Bill-Axelson A, Holmberg L, Filén F, et al. Radical prostatectomy versus watchful waiting in localized prostate cancer: the Scandinavian Prostate Cancer Group-4 randomized trial. J Natl Cancer Inst 2008;100:1144-1154. [Free Full Text] 2) Mieux encore : dans cet essai scandinave, des analyses de sous-groupes ont montré (alors qu'aucun patient de plus de 75 ans n'avait été inclus) que seuls les patients de moins de 65 ans pouvaient tirer bénéfice de la prostatectomie totale, je le rappelle seulement sur le critère mortalité liée au cancer de la prostate.
3) Il faut noter également que seuls 10 % des patients de cet essai scandinave avaient été détectés par le biais du dosage du PSA. Ainsi, et ce point est capital pour ceux qui attendent de l'essai PIVOT des "preuves" sur la pertinence de la détection du cancer de la prostate par le biais du dosage du PSA et de son traitement, les résultats de cet essai (US Prostate Cancer Interventional versus Observation Trial) risquent d'être décevants puisque les trois-quarts des patients seront inclus sur la base de la détection : il existe un délai de 5 à 10 ans entre la détection d'une anomalie du PSA et sa manifestation clinique ; et surtout il existe un risque important de surdiagnostic de cancer à partir d'"anomalies" du PSA. Les résultats de l'étude PIVOT ne sont pas attendus avant 2010.

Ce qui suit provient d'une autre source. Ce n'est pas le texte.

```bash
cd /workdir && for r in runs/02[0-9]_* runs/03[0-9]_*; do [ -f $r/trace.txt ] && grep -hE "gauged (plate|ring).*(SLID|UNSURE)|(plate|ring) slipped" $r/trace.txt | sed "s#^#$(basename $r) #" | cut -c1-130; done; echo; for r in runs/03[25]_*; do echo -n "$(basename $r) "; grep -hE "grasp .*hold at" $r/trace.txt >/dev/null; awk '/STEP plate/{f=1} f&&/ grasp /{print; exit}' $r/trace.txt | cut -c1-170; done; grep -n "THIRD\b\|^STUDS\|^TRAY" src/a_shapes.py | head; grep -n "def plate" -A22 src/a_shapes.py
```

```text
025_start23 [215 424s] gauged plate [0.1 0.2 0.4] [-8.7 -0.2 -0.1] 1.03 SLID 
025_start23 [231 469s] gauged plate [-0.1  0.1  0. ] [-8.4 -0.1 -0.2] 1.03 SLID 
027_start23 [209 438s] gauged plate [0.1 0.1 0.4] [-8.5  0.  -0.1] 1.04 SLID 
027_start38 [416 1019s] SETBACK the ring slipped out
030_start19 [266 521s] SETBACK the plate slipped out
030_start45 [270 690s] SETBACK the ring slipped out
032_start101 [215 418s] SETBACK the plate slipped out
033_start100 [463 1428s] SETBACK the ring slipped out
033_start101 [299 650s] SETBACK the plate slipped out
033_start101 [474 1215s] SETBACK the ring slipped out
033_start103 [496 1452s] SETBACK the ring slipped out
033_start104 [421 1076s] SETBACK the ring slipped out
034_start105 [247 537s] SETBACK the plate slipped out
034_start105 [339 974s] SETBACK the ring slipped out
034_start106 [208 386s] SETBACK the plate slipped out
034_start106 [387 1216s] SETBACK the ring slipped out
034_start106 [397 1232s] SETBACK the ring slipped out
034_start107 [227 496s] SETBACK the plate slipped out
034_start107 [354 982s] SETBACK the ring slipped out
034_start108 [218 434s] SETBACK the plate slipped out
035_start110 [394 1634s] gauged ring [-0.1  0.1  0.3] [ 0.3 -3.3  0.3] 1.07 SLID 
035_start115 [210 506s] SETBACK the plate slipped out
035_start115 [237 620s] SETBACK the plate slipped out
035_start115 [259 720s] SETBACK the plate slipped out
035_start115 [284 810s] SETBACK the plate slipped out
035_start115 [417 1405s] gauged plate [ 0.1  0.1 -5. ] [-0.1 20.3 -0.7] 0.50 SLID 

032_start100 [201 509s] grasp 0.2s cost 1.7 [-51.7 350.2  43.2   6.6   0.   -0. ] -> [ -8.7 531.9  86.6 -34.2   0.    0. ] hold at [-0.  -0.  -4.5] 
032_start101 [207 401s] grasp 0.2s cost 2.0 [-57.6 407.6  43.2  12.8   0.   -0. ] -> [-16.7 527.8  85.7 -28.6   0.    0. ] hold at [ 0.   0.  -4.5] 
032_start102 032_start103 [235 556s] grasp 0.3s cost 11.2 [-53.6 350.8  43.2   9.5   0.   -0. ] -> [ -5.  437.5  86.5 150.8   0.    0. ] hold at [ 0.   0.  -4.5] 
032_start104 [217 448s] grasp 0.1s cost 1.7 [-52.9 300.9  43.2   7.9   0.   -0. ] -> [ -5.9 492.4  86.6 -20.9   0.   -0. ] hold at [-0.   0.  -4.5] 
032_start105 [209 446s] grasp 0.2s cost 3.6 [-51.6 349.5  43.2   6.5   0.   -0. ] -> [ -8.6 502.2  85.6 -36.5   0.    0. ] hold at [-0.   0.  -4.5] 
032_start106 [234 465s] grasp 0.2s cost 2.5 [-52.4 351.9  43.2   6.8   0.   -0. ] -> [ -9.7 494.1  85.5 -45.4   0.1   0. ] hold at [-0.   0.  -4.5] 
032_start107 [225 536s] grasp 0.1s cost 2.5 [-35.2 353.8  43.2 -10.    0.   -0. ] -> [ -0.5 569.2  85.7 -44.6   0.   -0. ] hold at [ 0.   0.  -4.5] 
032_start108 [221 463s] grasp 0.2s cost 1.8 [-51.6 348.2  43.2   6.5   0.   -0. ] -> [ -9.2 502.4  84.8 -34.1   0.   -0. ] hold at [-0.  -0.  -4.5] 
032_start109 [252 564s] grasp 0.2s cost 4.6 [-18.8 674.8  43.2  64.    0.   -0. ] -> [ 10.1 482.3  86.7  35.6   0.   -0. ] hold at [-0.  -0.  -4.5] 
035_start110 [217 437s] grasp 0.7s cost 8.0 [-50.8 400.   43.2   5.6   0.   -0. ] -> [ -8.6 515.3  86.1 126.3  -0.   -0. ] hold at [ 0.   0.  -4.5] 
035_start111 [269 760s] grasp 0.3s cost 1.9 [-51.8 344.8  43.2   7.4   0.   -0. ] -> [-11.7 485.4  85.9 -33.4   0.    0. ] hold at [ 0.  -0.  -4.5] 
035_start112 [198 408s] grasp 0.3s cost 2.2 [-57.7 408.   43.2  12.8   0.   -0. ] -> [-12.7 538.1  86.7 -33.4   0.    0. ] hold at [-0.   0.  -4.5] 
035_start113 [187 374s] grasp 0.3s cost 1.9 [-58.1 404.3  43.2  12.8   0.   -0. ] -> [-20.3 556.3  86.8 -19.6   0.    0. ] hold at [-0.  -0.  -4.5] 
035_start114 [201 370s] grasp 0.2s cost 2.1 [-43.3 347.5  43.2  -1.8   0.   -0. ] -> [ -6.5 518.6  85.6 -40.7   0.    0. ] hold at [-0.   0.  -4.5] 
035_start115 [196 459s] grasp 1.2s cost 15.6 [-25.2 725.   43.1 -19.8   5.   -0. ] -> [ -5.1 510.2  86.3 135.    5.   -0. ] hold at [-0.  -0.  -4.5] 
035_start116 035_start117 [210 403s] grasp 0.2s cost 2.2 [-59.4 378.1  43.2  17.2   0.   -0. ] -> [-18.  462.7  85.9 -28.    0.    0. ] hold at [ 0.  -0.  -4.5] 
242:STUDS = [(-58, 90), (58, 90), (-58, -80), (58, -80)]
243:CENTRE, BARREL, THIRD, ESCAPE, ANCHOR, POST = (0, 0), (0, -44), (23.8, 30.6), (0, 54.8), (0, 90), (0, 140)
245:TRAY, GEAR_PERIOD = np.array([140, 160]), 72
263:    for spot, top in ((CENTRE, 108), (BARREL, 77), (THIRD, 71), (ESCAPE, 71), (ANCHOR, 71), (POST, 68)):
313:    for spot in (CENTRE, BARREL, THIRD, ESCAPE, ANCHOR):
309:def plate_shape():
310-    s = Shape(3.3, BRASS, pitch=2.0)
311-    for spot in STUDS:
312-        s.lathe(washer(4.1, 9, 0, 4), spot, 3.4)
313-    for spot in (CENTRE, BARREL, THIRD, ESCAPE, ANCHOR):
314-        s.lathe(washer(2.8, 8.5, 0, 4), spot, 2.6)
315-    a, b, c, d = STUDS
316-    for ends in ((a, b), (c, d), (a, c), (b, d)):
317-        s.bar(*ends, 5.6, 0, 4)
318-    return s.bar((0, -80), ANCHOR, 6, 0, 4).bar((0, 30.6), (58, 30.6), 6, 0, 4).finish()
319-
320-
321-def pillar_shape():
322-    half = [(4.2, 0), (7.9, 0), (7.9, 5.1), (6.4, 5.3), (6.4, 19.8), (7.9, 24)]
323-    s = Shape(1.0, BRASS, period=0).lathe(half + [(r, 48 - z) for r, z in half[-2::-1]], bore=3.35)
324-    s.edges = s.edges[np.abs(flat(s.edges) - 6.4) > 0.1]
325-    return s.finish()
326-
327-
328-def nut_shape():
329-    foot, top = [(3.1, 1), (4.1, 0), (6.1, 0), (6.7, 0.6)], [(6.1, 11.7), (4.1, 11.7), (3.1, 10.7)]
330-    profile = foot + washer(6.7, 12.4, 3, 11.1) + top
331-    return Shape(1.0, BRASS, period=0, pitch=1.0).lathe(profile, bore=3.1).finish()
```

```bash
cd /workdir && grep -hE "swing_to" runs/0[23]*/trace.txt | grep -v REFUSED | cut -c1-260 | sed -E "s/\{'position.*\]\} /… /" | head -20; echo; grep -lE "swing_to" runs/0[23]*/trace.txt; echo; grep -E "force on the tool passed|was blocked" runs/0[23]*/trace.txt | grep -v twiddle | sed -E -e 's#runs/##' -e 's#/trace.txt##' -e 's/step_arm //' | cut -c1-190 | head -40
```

4) Pour en revenir aux hommes de plus de 75 ans : il est probable qu'il leur faudra plus de dix ans pour bénéficier d'éventuels avantages en terme de mortalité prostatique (cf. le délai entre l'"anomalie" du PSA et les manifestations cliniques). Et encore : une étude a montré que sur 1000 hommes de plus de 75 ans non fumeurs 19 mourront de leur prostate à dix ans contre 430 d'autres causes !
Welch HG, Schwartz LM, Woloshin S. Prostate-specific antigen levels in the United States: implications of various definitions for abnormal. J Natl Cancer Inst 2005;97:1132-1137. [Free Full Text] 5) Alors que les bénéfices de la détection diminuent avec l'âge, les risques augmentent.
- Le taux de PSA est très fortement âge-dépendant et, quel que soit le seuil de PSA choisi, les hommes seront plus à risque à la fois de subir une biopsie prostatique et de se faire diagnostiquer un cancer de la prostate.
- Par exemple, avec un seuil de PSA de 4 ng/ml, respectivement 6%, 21 % et 28 % des hommes subiront une biopsie prostatique selon qu'ils sont soixantenaires, septuagénaires ou octogénaires !
- Le dosage régulier du PSA double le risque que les hommes se voient diagnostiquer un cancer de la prostate sur une période de dix ans mais nombre de ces cancers ne se seront pas manifestés cliniquement.
- Il faut aussi savoir que le risque de cancer de la prostate est aussi dépendant de l'âge (augmente considérablement avec l'âge)
- Et enfin : les risques de décès post-opératoire et de complications de la prostatectomie radicale sont eux-aussi liés à l'âge et suraugmentés à partir de 75 ans.
Begg CB, Riedel ER, Bach PB, et al. Variations in morbidity after radical prostatectomy. N Engl J Med 2002;346:1138-1144. [Free Full Text]
En conclusion : les recommandations américaines sont claires : pas de dosage du PSA chez les hommes de plus de 75 ans !
Quant aux essais en cours à venir aux Etats-Unis (the Prostate, Lung, Colorectal, and Ovarian, or PLCO, Cancer Screening Trial), en Europe (the European Randomized Study of Screening for Prostate Cancer, or ERSPC), et en Grande-Bretagne (Prostate Testing for Cancer and Treatment, or Protect) ils n'apporteront rien de nouveau sur les hommes de plus de 75 ans puisqu'ils n'en incluent aucun !
Résultats dans cinq ans pour les deux premiers.
Thanks to Michael Barry who is always relevant to address controversial medical issues.